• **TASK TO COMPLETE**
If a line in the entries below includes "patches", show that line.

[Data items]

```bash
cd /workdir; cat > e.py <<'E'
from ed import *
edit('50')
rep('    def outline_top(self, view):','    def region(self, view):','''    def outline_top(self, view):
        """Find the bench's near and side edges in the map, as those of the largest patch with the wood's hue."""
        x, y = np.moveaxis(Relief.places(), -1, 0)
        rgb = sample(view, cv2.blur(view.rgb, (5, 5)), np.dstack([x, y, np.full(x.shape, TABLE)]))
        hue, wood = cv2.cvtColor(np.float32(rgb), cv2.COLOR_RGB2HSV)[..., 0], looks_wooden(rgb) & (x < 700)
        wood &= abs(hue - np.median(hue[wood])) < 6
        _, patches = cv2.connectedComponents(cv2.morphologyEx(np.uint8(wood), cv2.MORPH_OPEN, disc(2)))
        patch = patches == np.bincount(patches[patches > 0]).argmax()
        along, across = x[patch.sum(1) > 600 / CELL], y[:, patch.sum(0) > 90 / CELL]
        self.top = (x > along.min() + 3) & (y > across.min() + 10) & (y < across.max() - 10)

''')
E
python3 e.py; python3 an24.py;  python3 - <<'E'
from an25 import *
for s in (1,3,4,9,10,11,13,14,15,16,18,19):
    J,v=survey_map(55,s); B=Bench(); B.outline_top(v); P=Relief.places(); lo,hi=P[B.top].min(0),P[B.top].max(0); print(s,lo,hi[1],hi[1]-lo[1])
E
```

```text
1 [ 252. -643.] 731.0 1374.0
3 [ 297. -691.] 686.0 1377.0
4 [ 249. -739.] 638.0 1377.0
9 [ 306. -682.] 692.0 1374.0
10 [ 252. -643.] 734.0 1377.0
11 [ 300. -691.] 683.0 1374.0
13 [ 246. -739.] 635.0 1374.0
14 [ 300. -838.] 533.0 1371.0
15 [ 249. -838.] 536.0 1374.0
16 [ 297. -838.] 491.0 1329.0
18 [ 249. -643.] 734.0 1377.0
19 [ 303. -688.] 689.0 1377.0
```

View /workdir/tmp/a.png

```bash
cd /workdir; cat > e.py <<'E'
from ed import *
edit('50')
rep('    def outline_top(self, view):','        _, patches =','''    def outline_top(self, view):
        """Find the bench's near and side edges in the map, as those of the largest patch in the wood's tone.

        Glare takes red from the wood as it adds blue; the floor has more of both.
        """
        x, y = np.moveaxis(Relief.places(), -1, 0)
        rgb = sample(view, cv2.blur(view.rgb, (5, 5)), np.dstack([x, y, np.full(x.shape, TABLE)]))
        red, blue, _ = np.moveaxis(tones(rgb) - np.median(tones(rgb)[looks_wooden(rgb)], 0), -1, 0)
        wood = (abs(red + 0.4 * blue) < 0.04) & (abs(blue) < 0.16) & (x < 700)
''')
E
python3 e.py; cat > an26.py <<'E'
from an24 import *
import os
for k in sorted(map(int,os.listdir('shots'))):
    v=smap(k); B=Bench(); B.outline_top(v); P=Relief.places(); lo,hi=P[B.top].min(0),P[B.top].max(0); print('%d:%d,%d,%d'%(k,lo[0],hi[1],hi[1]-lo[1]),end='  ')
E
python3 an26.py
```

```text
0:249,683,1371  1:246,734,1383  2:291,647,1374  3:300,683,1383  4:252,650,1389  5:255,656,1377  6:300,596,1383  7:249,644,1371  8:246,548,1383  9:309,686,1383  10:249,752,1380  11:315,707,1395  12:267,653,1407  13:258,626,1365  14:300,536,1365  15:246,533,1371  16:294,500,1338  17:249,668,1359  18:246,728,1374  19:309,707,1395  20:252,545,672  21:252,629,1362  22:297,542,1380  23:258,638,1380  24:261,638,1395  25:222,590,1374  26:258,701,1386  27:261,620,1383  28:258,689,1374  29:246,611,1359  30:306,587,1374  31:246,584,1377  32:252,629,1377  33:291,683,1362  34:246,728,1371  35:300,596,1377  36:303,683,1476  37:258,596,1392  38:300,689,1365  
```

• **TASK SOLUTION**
        _, patches = cv2.connectedComponents(cv2.morphologyEx(np.uint8(wood), cv2.MORPH_OPEN, disc(2)))
        patch = patches == np.bincount(patches[patches > 0]).argmax()
rep('    def outline_top(self, view):','        _, patches =','''    def outline_top(self, view):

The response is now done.